Penjelasan: “Wali” pada maqam “fana fillah” mengetahui hakikat-hakikat Ilahiah dan identitas ghaibi (huwiyat ghaibi) kemudian mengabarkan hakikat-hakikat tersebut. Pengetahuan ini terkadang disebut sebagai “kenabian umum” (nubuwwah amah) dan terkadang “kenabian maqami.” Terkadang disebut “kenabian ta’rifi” sebagai lawan dari “kenabian tasyri'i (kenabian syariat). “Nabi” dari sisi “kenabian ta’rifi” memberikan berita tentang Zat, Sifat dan Perbuatan-perbuatan Tuhan. Dari sisi “kenabian tasyri’i’” menjalankan fungsi menyampaikan hukum-hukum (ahkam), mengajarkan akhlak, hikmah dan politik. Al-Qur’an menyatakan, “Wa lamma balagha asyaddahu Atainahu hukma, wa ‘ilma wa kadzalika najzi al-muhsinin.” (Dan tatkala dia cukup dewasa, Kami berikan kepadanya hikmah dan ilmu. Demikianlah Kami memberi balasan kepada orang-orang yang berbuat baik, Qs. Yusuf [12]:22). Artinya manusia yang sampai pada domain ihsan maka ia telah sampai pada domain kenabian maqâmi meski ia belum berhasil mencapai kenabian syariat. Karena itu, kendati kita tidak dapat sampai pada tingkatan kenabian (nubuwwah), risalah syariat, namun kita dapat, dengan mengerjakan ibadah-ibadah Ilahi dan melintasi tingkatan-tingkatan kesempurnaan, sampai pada qurb nawâfil dan bahkan qurb farâidh, dan menjadi pemilik kenabian maqami dan maqam wilâyah.[20]
Bagaimanapun beberapa perbedaan antara maqam wilâyah dan maqam kenabian dapat diringkas sebagaimana berikut ini:
1. Wilâyah memiliki sisi haqqâni dan kenabian mempunyai sisi khalqi. Dengan kata lain, kenabian sisi lahir wilâyah dan wilâyah sisi batin kenabian.
2. Kenabian karena telah lebur (fana) dalam ahadiyat maka ia memiliki informasi atas pelbagai hakikat maknun pada ghaib wujud. Dengan kata lain, baqa (kekal) setelah fana (lebur). Shaw pasca al-mahw[21] kemudian diutus (bi’tsat) dan mengabarkan hakikat-hakikat tersebut. Bagaimanapun sumber para nabi adalah lantaran sisi haqqi dan wilâyah mereka.
3. Wali mengetahui (alim terhadap) syariat dan hakikat; artinya ia mengetahui lahir dan batin. Namun domain pengutusan para nabi dan rasul hanya pada wilâyah syariat dan lahir saja.
4. Wali mengetahui perbuatan-perbuatan esoterik dan batin manusia.

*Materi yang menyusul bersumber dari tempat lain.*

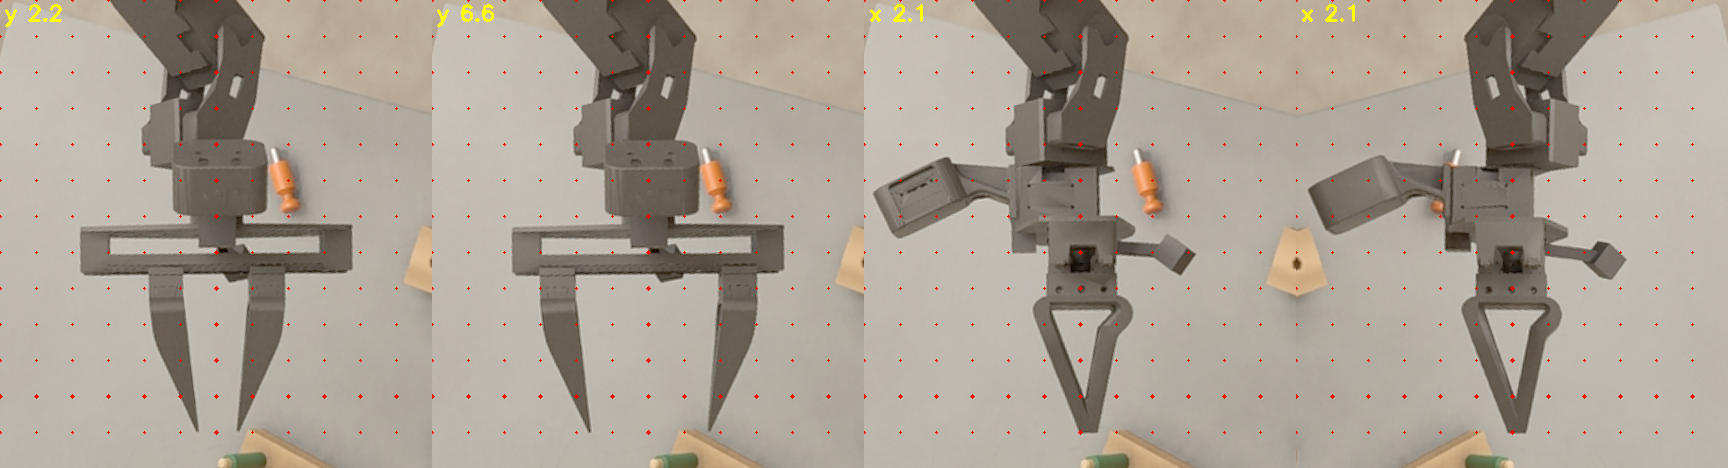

Karena itu, ia harus ditaati tanpa reserved.
5. Nabi dan rasul menerima ilmunya melalui malaikat dan faktor-faktor wahyu lainnya dari Allah Swt. Namun ilmu seorang wali secara langsung diemanasikan dari batin hakikat Muhammadiyah.[22]
6. Kenabian dan risalah terbatas pada suatu masa dan waktu tertentu, karena itu terputus. Namun wilâyah tidak demikian adanya. Karena wali berasal dari nama-nama Allah Swt[23] dan nama-nama Allah Swt akan abadi dan lestari.[24] Kesimpulannya nama-nama ini senantiasa memerlukan jelmaan (mazhar), karena itu wilâyah tidak akan terputus[25] dan manusia sempurna (insan kamil) merupakan jelmaan sempurna dan lengkap nama-nama mulia ini demikian juga merupakan pemilik wilâyah secara totalitas. Namun rasul dan nabi tidak berasal dari nama-nama Allah. Risalah dan kenabian dari sifat seluruh entitas (kauniyah) yang terputus dengan terputusnya waktu (zamaniah).
7. Wilâyah mencakup risalah dan kenabian syariat serta kenabian umum non-syariat. Karena itu orang-orang menyebutnya sebagai falak muhith ‘âm.
8. Pemberi kenabian dan risalah adalah nama lahir yang hukum-hukumnya bergantung pada tajliyah (pembentukan). Pemberi wilâyah adalah nama batin yang berguna untuk tahliyah (pengelokan).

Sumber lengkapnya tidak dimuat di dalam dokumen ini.